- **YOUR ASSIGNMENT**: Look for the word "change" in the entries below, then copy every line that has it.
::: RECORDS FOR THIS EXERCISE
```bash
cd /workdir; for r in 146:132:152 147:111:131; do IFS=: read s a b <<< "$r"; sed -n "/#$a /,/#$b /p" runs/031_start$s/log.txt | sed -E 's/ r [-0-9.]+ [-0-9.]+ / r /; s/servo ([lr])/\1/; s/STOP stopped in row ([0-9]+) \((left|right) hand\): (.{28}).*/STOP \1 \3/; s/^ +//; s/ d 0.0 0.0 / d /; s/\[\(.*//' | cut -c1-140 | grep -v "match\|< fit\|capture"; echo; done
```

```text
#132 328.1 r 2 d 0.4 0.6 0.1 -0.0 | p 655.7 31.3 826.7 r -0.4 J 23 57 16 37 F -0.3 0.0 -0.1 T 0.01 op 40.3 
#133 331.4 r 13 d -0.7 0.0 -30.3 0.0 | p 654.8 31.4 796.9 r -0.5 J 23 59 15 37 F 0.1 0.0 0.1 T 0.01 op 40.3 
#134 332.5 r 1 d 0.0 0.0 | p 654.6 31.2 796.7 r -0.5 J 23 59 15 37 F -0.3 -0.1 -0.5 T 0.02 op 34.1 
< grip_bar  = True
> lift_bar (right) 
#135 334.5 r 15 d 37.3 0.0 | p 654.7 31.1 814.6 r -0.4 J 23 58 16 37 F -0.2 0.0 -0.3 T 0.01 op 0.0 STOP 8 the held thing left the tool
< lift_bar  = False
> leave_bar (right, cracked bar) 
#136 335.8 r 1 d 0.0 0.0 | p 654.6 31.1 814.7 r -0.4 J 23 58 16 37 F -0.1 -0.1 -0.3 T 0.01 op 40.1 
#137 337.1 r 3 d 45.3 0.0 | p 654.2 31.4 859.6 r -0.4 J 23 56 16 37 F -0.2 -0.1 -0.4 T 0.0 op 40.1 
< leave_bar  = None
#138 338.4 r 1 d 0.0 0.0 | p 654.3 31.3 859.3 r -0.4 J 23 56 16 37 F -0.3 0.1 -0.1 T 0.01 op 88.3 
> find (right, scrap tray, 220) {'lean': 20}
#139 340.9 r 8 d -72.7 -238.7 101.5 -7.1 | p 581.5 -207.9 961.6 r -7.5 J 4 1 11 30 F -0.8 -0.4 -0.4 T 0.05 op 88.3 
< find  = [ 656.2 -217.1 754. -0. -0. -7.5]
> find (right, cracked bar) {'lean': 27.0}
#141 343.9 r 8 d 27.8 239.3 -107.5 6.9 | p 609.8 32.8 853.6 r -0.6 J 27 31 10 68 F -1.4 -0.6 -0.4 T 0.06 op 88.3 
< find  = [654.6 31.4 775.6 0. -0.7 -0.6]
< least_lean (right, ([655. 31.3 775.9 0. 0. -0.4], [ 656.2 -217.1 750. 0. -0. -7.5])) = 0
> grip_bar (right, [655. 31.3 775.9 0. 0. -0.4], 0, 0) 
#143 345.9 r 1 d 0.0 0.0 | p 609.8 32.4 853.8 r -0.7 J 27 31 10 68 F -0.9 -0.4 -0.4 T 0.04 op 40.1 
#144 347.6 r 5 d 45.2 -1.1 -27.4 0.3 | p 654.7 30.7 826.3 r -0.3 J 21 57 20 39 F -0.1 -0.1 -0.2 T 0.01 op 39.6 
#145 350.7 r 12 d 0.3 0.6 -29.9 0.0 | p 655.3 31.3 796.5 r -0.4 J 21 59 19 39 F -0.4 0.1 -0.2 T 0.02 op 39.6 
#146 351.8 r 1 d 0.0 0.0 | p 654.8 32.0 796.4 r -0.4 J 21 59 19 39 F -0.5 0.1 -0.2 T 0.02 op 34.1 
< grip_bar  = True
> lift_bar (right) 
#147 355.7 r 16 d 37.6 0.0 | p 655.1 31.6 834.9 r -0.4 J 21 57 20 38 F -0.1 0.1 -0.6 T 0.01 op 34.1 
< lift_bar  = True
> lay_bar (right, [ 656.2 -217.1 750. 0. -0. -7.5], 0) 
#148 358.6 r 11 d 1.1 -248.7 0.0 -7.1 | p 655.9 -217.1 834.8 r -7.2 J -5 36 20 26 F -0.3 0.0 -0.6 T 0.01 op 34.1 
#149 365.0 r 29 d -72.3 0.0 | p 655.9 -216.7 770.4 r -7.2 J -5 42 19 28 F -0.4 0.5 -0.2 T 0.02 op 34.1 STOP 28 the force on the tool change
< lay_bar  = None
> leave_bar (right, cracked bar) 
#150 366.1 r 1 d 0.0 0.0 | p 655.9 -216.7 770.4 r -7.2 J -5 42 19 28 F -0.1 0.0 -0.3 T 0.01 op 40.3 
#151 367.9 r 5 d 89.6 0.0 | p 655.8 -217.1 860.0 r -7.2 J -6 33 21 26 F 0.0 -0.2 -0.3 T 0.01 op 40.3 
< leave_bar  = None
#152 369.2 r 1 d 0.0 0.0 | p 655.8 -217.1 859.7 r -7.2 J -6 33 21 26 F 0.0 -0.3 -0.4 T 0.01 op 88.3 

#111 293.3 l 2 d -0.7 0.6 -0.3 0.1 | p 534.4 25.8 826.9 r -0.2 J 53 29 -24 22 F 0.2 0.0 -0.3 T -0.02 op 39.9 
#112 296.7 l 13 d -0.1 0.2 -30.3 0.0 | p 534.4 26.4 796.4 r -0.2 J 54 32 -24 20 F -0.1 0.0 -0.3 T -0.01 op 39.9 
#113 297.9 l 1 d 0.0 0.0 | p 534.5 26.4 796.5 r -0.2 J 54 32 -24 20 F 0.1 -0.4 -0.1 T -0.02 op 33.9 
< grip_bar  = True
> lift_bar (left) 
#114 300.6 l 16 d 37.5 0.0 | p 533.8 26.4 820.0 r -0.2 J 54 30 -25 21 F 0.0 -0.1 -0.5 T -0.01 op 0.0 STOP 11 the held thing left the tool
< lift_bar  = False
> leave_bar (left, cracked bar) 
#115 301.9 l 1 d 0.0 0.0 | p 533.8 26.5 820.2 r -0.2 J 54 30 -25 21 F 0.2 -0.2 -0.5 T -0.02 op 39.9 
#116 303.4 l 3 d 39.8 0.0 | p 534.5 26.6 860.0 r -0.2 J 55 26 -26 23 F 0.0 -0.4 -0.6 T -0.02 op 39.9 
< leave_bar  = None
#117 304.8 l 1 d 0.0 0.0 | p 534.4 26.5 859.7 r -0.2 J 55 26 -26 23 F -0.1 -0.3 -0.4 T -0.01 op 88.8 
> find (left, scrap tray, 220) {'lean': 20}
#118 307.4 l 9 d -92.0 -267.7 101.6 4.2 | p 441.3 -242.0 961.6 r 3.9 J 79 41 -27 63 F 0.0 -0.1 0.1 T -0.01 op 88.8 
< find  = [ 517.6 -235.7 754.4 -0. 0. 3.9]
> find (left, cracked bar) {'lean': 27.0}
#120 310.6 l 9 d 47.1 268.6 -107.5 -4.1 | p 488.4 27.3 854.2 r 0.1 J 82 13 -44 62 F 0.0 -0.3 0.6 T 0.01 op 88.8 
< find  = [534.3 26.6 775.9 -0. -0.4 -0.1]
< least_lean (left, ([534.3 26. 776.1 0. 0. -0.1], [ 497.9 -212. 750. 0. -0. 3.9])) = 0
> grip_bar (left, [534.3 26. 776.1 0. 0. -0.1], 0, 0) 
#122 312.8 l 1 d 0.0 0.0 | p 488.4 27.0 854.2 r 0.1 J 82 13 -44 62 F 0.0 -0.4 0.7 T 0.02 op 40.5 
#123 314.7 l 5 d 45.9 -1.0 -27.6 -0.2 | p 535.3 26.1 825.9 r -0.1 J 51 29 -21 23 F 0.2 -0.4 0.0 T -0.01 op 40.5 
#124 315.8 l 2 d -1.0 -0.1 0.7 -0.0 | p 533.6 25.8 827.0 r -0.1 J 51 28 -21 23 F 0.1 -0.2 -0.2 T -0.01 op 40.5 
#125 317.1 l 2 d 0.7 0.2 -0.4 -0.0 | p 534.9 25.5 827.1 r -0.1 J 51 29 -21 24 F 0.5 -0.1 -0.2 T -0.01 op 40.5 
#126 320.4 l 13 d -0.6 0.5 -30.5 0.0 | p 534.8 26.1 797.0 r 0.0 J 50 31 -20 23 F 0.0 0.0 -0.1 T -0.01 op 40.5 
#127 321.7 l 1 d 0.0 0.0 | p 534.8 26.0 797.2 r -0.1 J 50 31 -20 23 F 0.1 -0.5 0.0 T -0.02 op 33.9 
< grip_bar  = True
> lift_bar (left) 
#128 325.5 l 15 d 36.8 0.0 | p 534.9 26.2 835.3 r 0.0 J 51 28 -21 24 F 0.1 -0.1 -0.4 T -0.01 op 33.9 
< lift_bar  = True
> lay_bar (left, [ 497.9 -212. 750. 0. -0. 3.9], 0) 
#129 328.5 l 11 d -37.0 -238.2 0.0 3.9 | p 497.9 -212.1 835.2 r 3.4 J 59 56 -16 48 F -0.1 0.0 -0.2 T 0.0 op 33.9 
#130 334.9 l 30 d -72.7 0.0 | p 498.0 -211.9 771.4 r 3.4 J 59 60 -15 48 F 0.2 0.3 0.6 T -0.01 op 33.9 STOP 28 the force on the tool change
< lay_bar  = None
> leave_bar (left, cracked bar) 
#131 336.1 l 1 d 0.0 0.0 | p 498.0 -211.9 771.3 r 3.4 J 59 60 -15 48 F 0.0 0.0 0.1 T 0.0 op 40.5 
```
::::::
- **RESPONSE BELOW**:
#149 365.0 r 29 d -72.3 0.0 | p 655.9 -216.7 770.4 r -7.2 J -5 42 19 28 F -0.4 0.5 -0.2 T 0.02 op 34.1 STOP 28 the force on the tool change
#130 334.9 l 30 d -72.7 0.0 | p 498.0 -211.9 771.4 r 3.4 J 59 60 -15 48 F 0.2 0.3 0.6 T -0.01 op 33.9 STOP 28 the force on the tool change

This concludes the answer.